Miss Le Bihan se prestó de buena gana al juego. En comparación con su predecesora, me pareció el colmo de la amabilidad.
Aunque su interés por mí fuese un tanto forzado, ello no fue óbice para que se crease un clima de cordialidad.
Un día en que, conversando en francés, la charla derivó por esos derroteros, no tuvo inconveniente en responder a preguntas de índole personal. Así supe que había estudiado lengua y literatura españolas en la universidad de Nantes. Le dije que conmigo iba a practicar bien poco ya que le estaba formalmente prohibido dirigirme la palabra en mi propia lengua.
A miss Le Bihan le brillaron los ojos. Tras un momento de vacilación, me respondió que, gracias a los puntuales informes sabatinos y a las numerosas intromisiones de mamá, su manejo del español se había consolidado. Tal vez bromeaba como parecía indicar su sonrisilla socarrona, pero, en definitiva, estaba diciendo la verdad.

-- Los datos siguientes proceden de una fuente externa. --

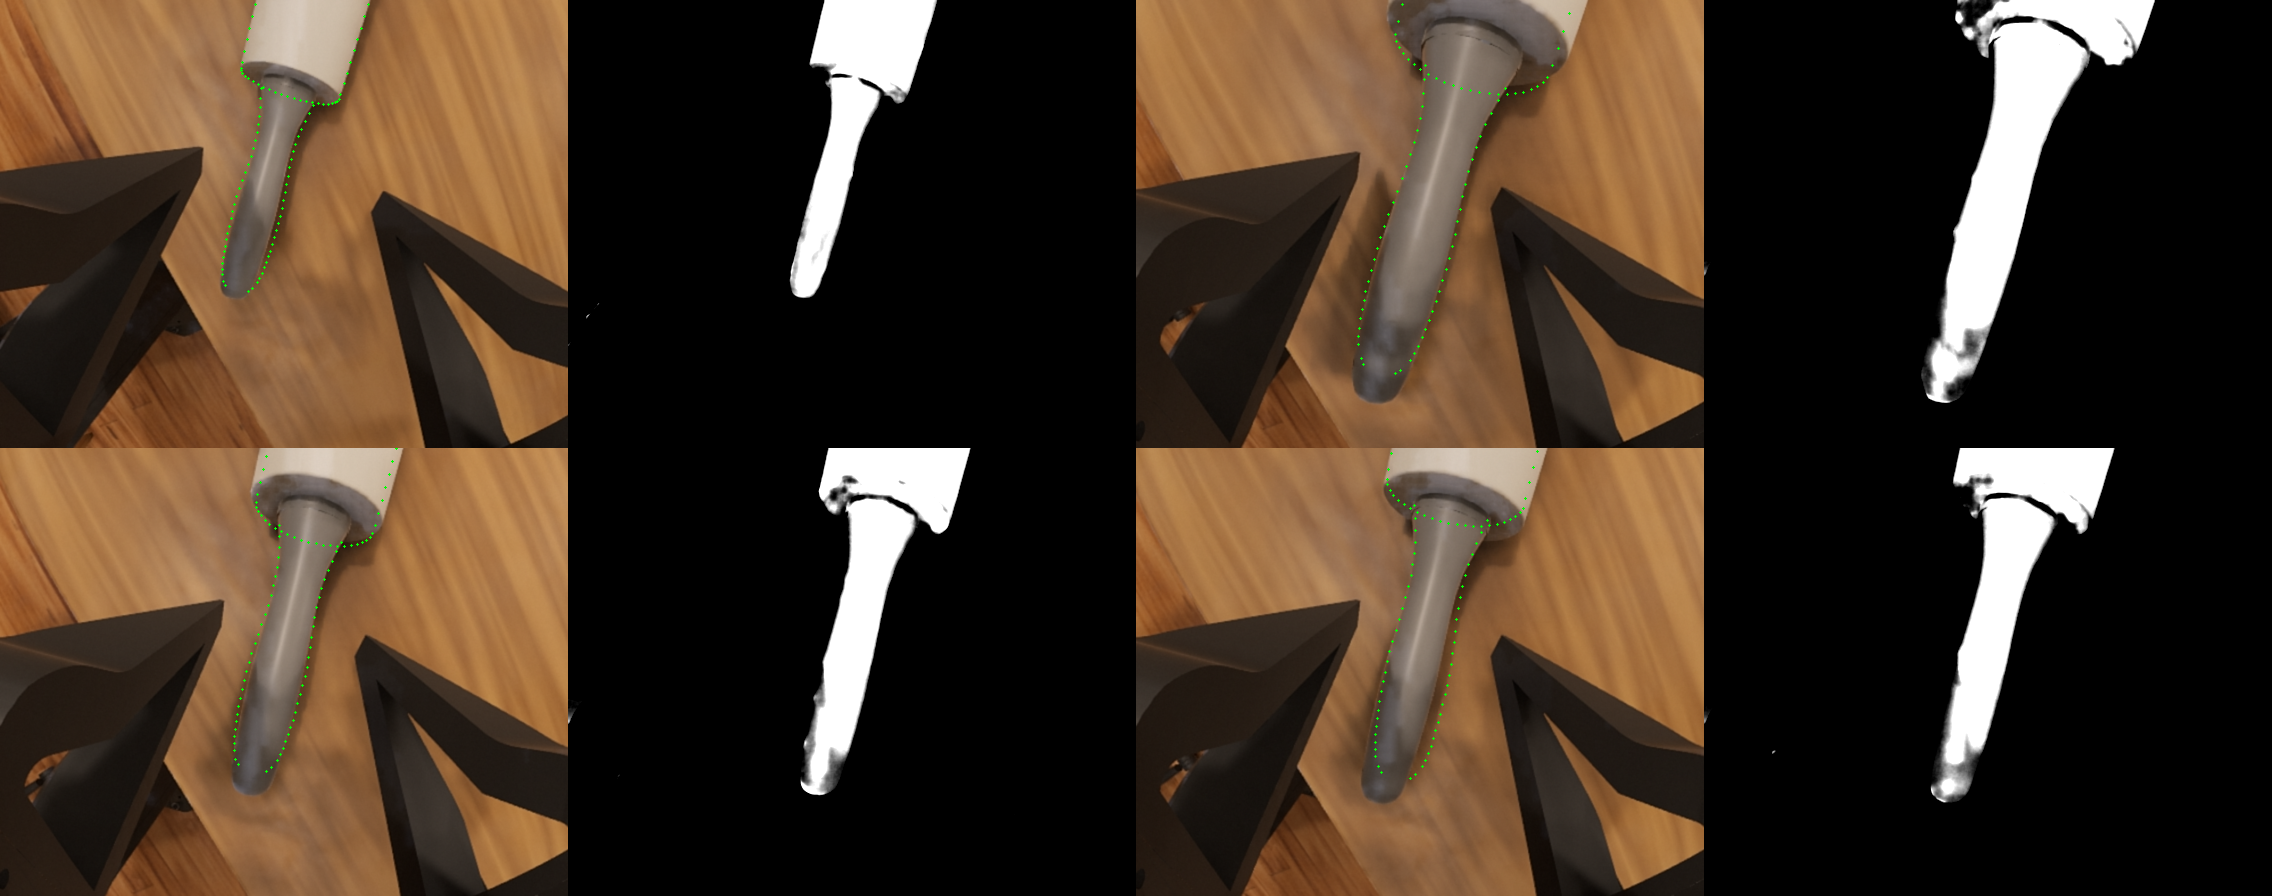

Mamá encomiaba la sonoridad de la lengua francesa e incluso se vanagloriaba de entenderla y, llegado el caso, hacerse entender. Lo cual no tenía nada de extraño, aseguraba, pues había estado interna en un colegio suizo.
Lo cierto era que entre ellas, como se desprendía de los irónicos comentarios de miss Le Bihan, sólo hablaban en román paladino.
Más adelante tuve noticia de otra disposición del contrato fraguado por mamá, en la que se especificaba que las aspirantes al puesto de institutriz debían saber expresarse pasablemente en nuestro idioma.
Para evitar que se reprodujese la embarazosa situación vivida con miss Dickinson, mamá se curaba en salud.